Etiquettes of Visiting a Mosque

Muslims would usually be delighted to show others their place of worship. It is the sharing of what they hold very dear to their heart. It is hoped, however, that the visitors observe certain basic rules of conduct. The term Mosque is commonly used by non-Muslims to define the Muslim place of worship but its correct name is Masjid and this is the term used by Muslims. It would be preferable for non-Muslims to adapt to this correct terminology. Before going to visit a Masjid, it is important that visitors give some thought to how they feel. The Muslims being visited would not want visitors to feel unease. Likewise, they would not want to be made ill at ease themselves by criticisms of their way of worship or of their religion. Questions are always welcomed but negative comparisons with the visitor’s own customs are unlikely to promote a friendly relationship. Whether visiting alone, or as a group, it is important to follow the guidelines for clothing and behaviour so as not to cause offence. For groups, it is important not to talk loudly, thus disturbing anyone who may be at prayer. If any group members have special needs, let the place being visited know in advance so that they can prepare to help. For example, although the custom of the Mosque is to sit on the floor, chairs can often be provided for elderly, infirm or disabled visitors.


Clothing in a Mosque

Clothing should be modest for both men and women.

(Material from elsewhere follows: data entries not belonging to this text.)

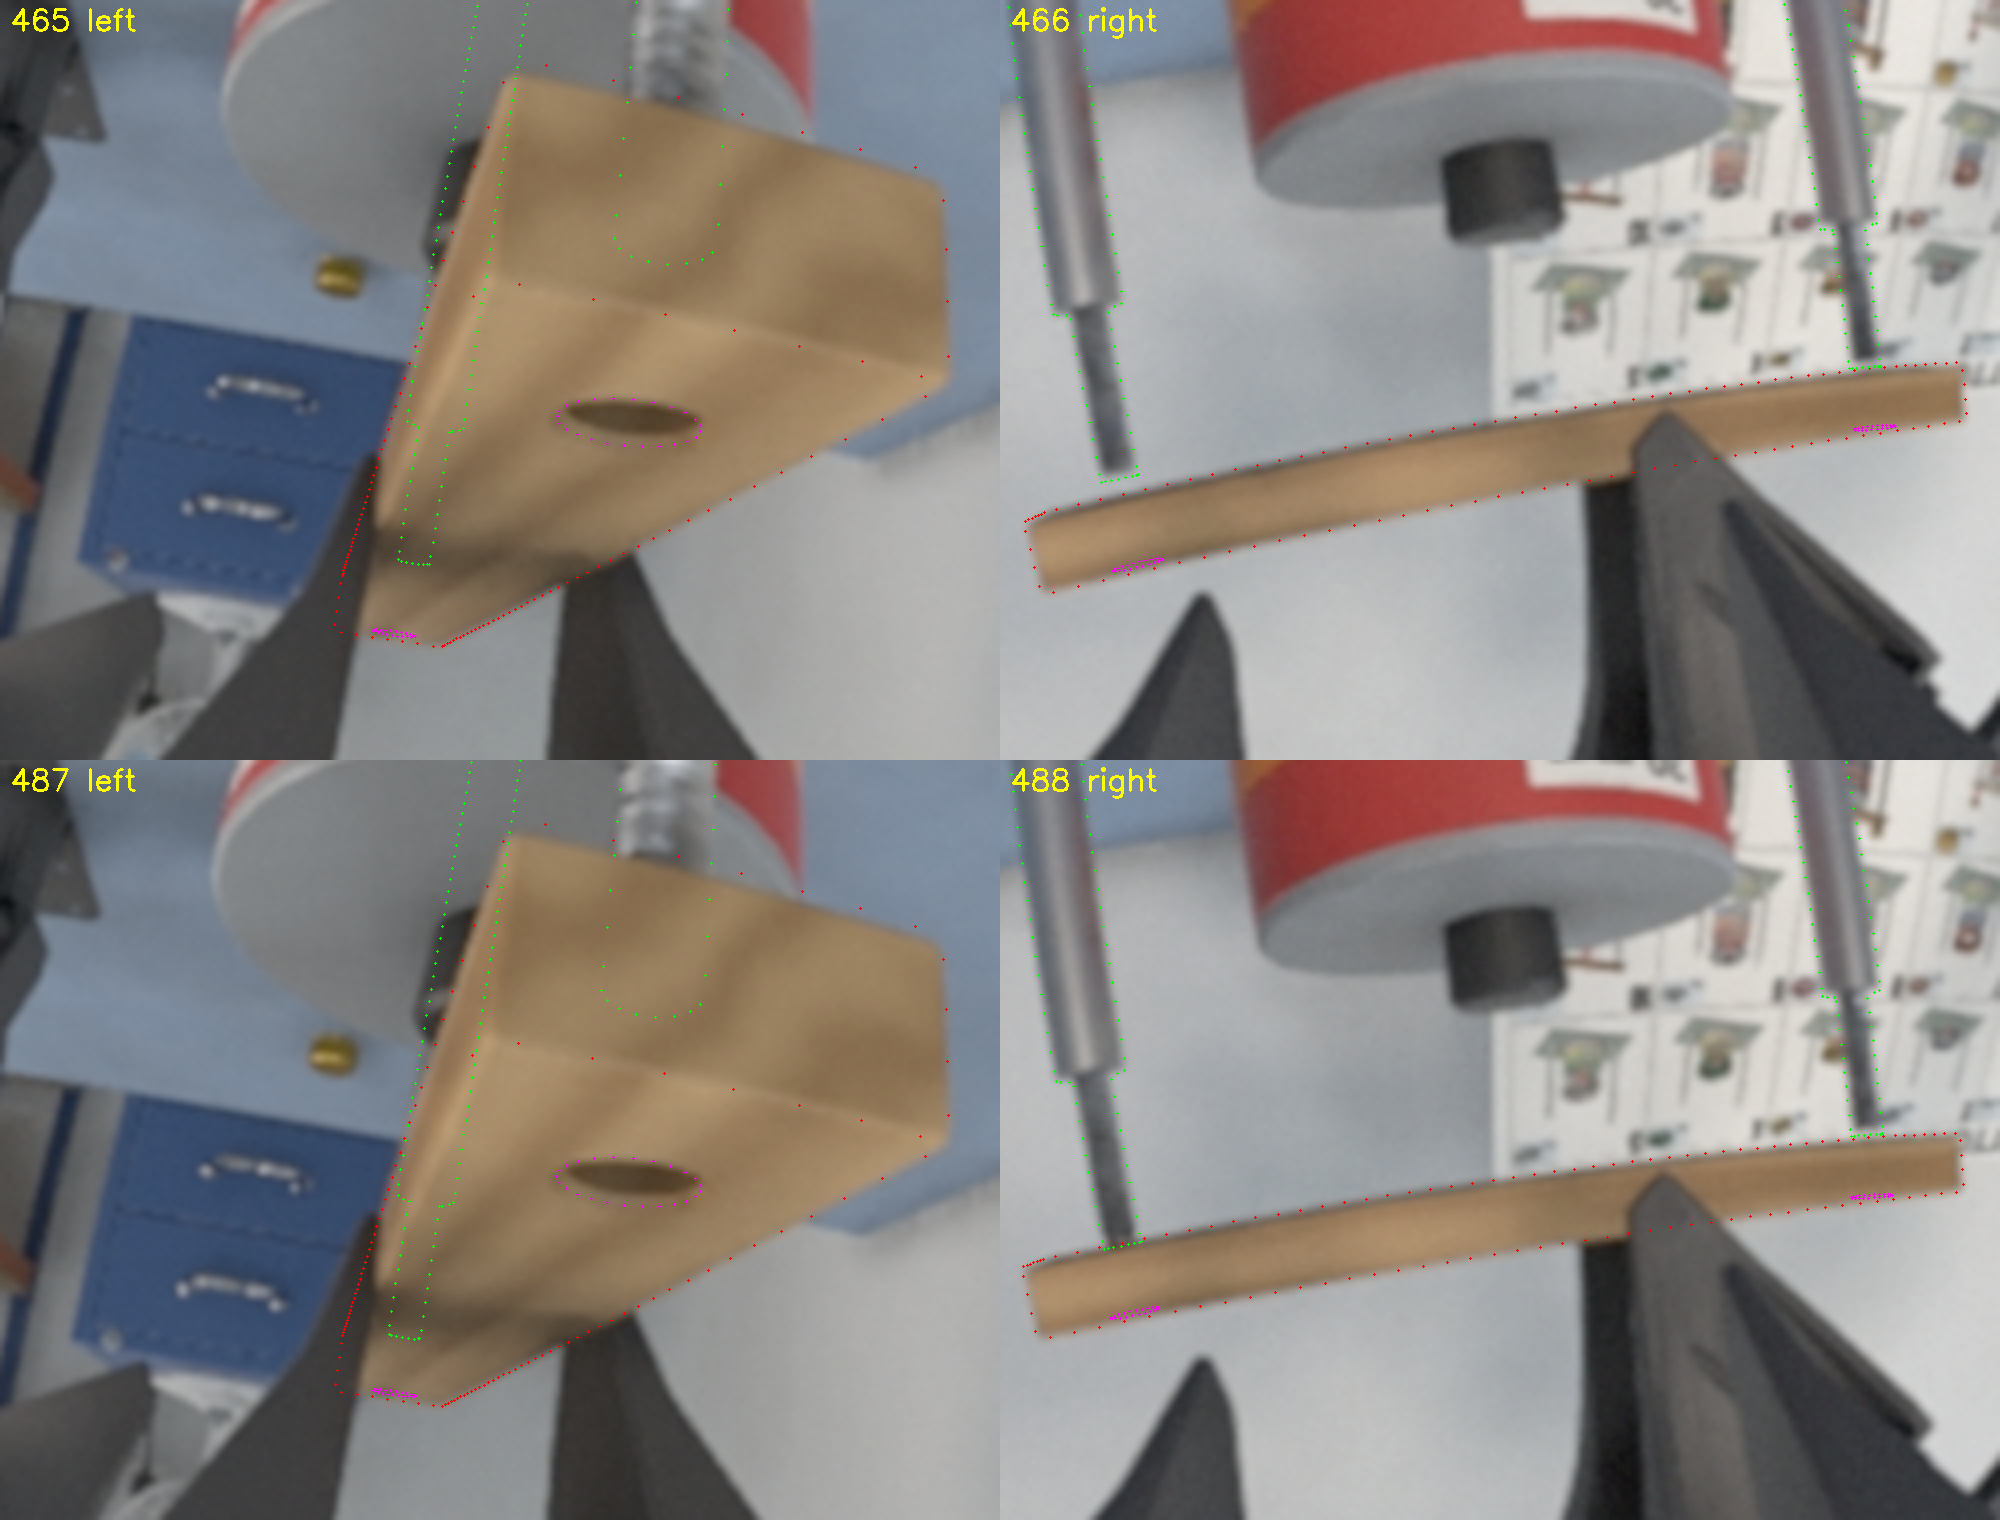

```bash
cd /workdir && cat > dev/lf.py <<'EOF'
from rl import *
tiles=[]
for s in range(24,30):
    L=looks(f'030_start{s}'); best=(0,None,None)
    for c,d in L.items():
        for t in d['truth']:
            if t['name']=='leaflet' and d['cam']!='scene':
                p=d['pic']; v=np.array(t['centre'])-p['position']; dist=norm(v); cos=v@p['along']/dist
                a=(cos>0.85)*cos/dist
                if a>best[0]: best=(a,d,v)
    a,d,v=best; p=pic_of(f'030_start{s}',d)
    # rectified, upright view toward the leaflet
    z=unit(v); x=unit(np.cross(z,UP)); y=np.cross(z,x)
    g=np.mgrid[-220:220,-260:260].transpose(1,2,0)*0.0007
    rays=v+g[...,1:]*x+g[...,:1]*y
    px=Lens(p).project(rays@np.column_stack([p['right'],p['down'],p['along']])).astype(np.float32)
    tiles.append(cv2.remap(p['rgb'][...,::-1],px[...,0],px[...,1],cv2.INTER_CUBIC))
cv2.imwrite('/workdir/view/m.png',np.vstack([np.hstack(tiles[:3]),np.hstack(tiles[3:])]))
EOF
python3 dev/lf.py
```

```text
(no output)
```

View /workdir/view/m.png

For women this means an ankle length skirt or trousers, which should not be tight or transparent, together with a long sleeved and high-necked top. A headscarf is usually essential for women. Shoes are removed before going into the prayer hall and put on the racks provided. Clean and presentable socks, stockings, or tights are therefore a good idea.


Entering a Mosque

Where women attend the Mosque, men and women usually enter the prayer hall by separate entrances. Vistors may be greeted by the Arabic greeting “Assalamo Allaikum” which means “peace be upon you.” The answer, if the visitor would like to use it, is “Wa ‘alaikum-as-salam”, which means “peace be upon you too”. Do not offer, or expect, to shake hands with people of the opposite sex. Before entering the prayer hall or prayer room, Muslim men and women perform wudhu or ablutions if they have not already done so earlier or from home. This is not necessary for the non-Muslim visitor who will not be joining in the prayer.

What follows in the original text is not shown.